Growing the next generation of gardeners

Nicole Golda
With a UK-wide shortage of gardeners, we’re playing our part in growing the next generation of horticultural heroes as part of the 100 Ways we’re protecting Scotland’s heritage.

To show the scale of the work we’re doing, we’ve identified 100 Ways we’re protecting Scotland’s heritage – including creating a brand new apprentice gardeners programme.

This scheme will help nurture the next generation of talent to care for our charity’s 38 heritage gardens and designed landscapes.

With a worrying shortage of people with the right blend of skills and experience to look after the gardens in our care, we’re being proactive and piloting our own apprenticeship scheme.

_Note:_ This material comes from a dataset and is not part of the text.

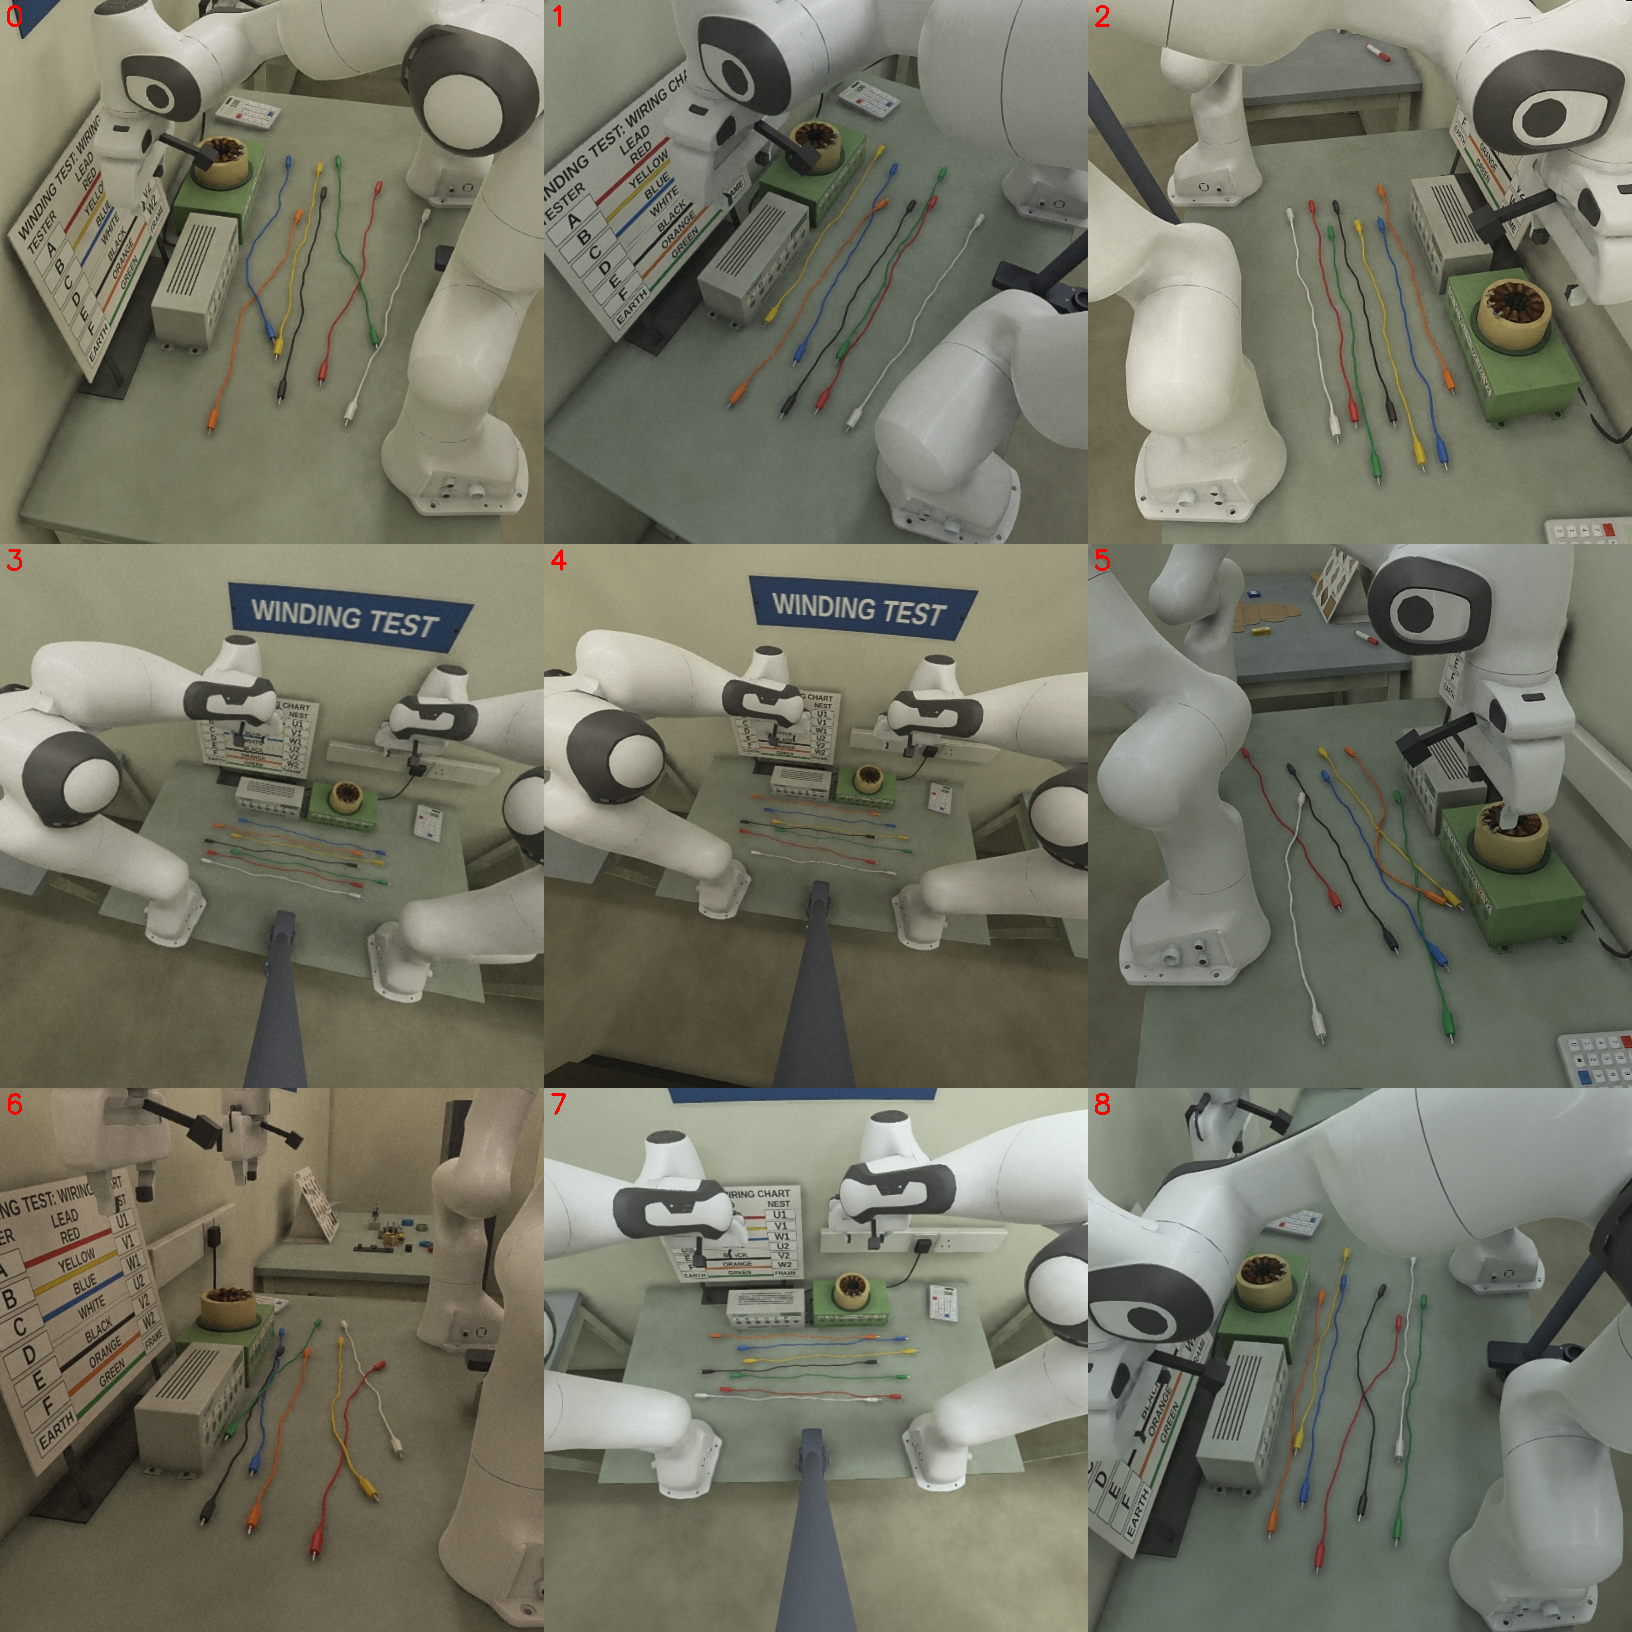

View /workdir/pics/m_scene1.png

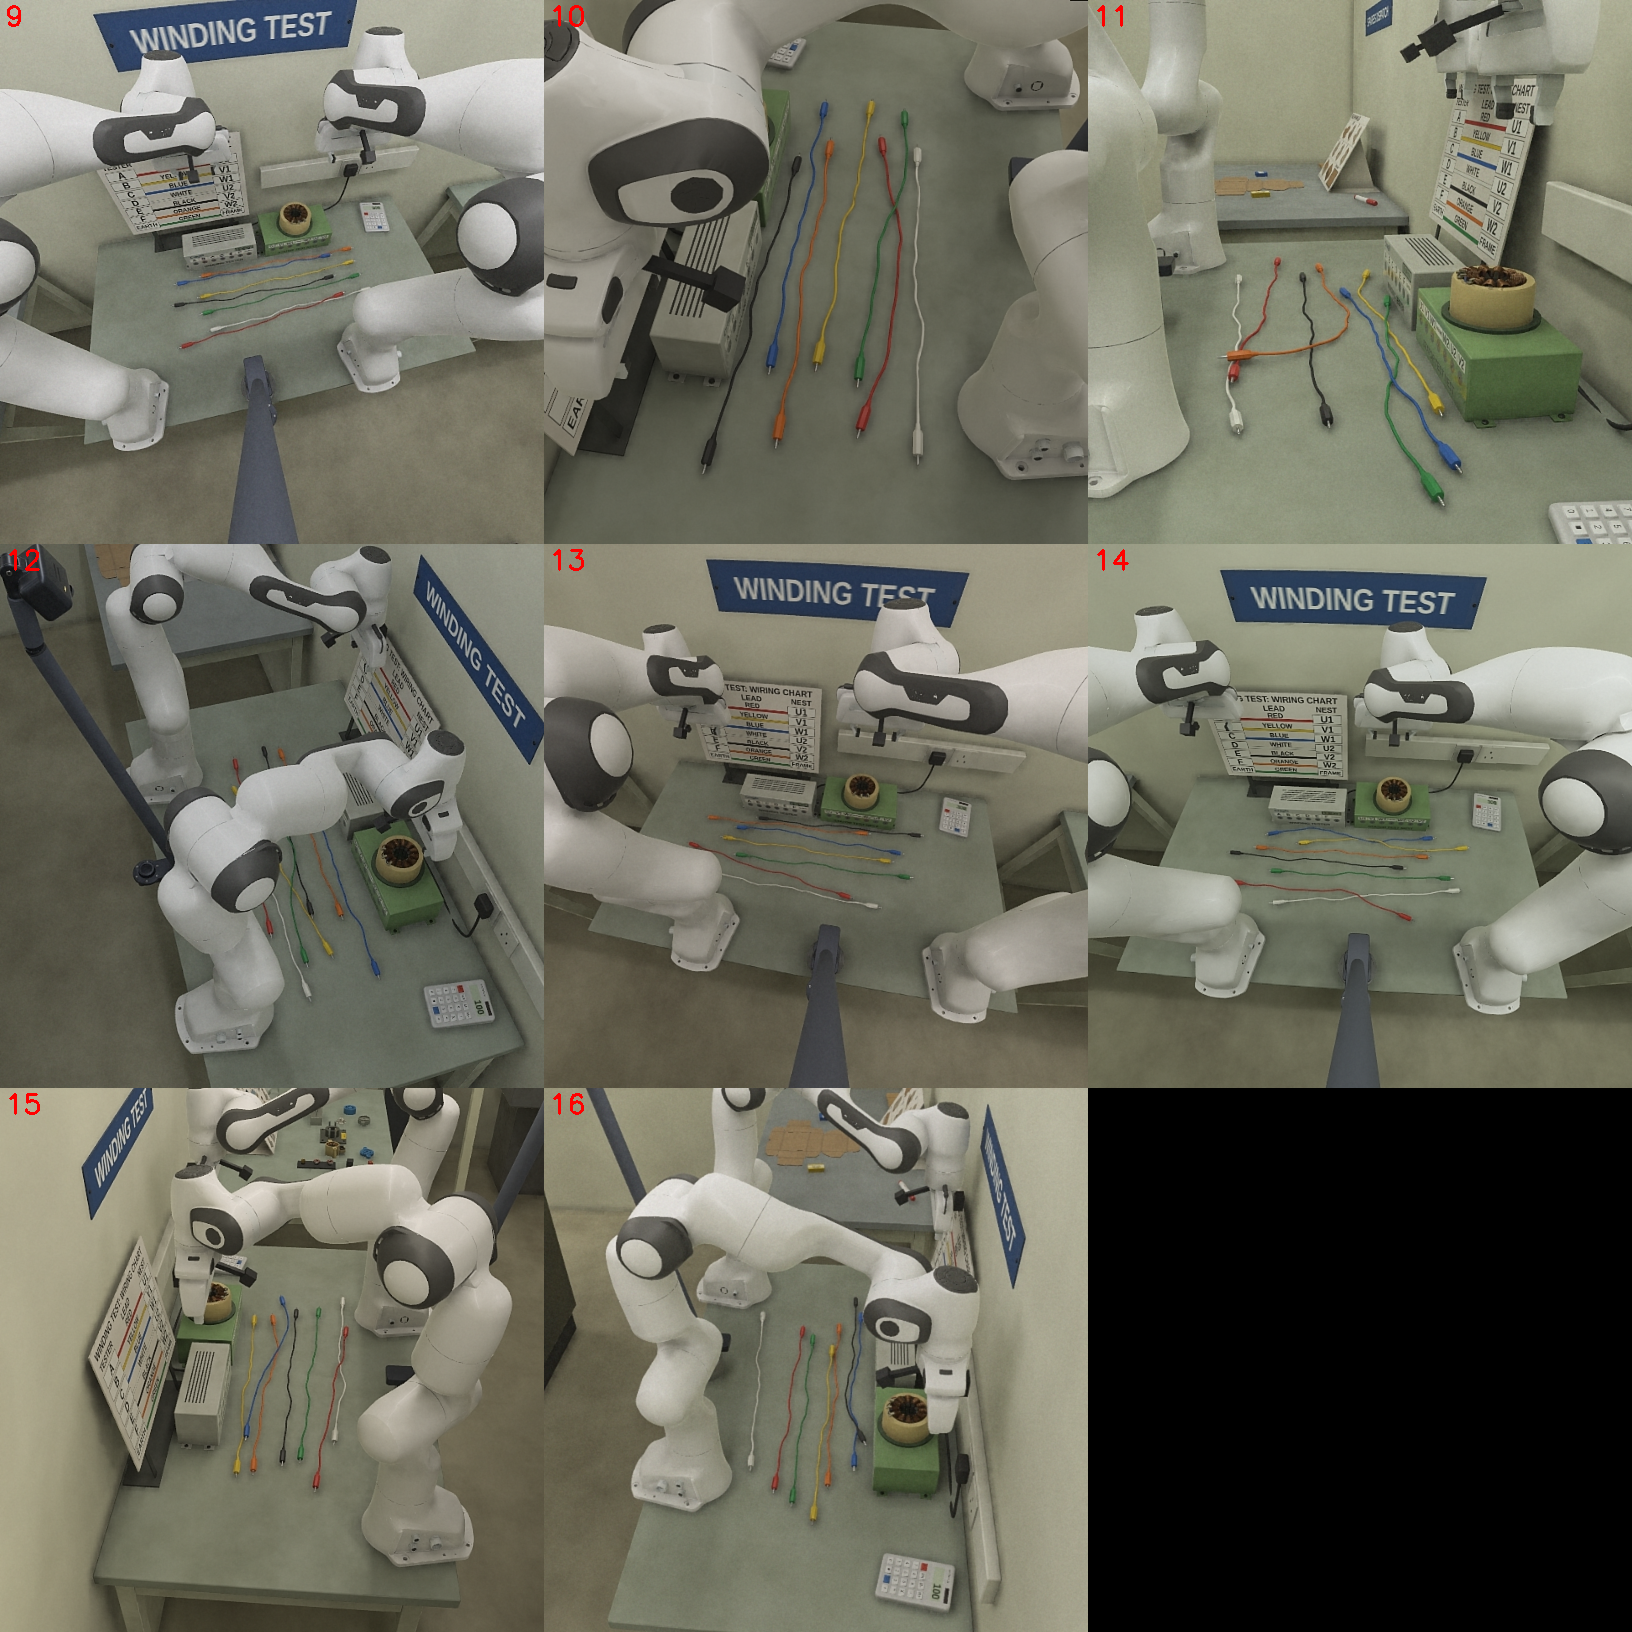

The programme, which will initially seek five apprentice gardeners, will be based on the Modern Apprenticeship in Horticulture at SVQ Level 2 and will start in early September 2018. Trainees will be part of the gardening teams at Brodick, Crathes, Culzean, Greenbank, Hill of Tarvit and Kellie Castle for the next two years.

The group will come together regularly throughout the two-year programme for formal training at Oatridge College in West Lothian.

Ann Steele, Head of Heritage Gardening at the National Trust for Scotland is the brains behind the idea. She said: ‘Skills shortage is an issue affecting the whole of the horticulture industry, but it’s particularly important for us to address because we love and care for so many of Scotland’s most significant and important heritage gardens.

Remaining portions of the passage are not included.